This study was conducted on the magpie population at the Seoul National University (SNU) campus (37°47′ N, 126°95′ W; Seoul, Korea). From early March in 2012, we regularly visited magpie nests to determine the laying date of the first egg (hence ‘laying date’). Incubation starts 3–4 days after the first egg has been laid and lasts 21–22 days in our study population (see Lee et al. [21]). In 2012, the laying date ranged from 14th March to 8th May. The average daily temperature was 13.57°C (±6.31, SD) and the relative humidity was 51.29% (±14.57, SD) throughout the incubation period.

Microbial sample from the eggshell was collected twice per nest, at day 3 (before the full incubation started) and at day 18 (4–5 days before hatching) after the first egg was laid (for naturally incubated eggs) or after the artificial nest has been set up (for control eggs). We sampled a total of 24 eggs; two eggs each from 9 incubated nests and 3 non-incubated (control) nests.

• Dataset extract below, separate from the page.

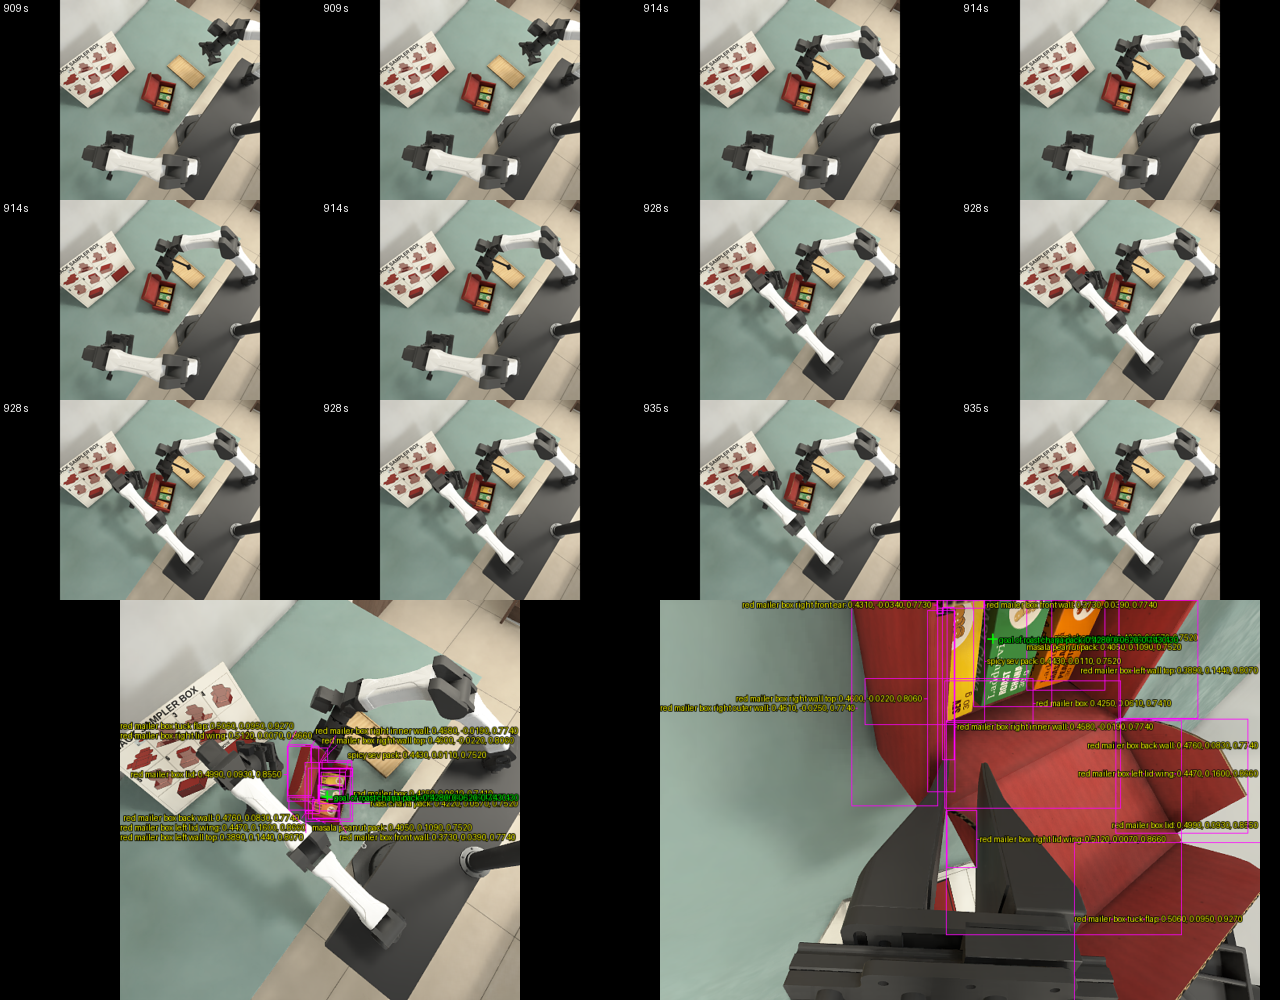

At day 3, we chose one egg randomly, swabbed the surface using a sterile rayon swab (Yuhan Lab Tech Co., Korea) wetted with sterile sodium phosphate buffer (0.2 M, pH 7.2) and mark the eggs with a marker. In order to control for the difference in surface area of the eggs, we measured the dimension of the egg using the formula S = 3×L0.771×W1.229, where S is the surface area of eggs, L is length, and W is width (from Narushin [61], for details, see Soler et al. [62]). The swab was put into the 1.5 ml tube containing 500 ul of buffer solution, moved to the laboratory as soon as possible, and stored in a deep freezer (−50°C). At day 18, we chose one another egg randomly except the egg which was marked before and sampled the egg by the same method at day 3.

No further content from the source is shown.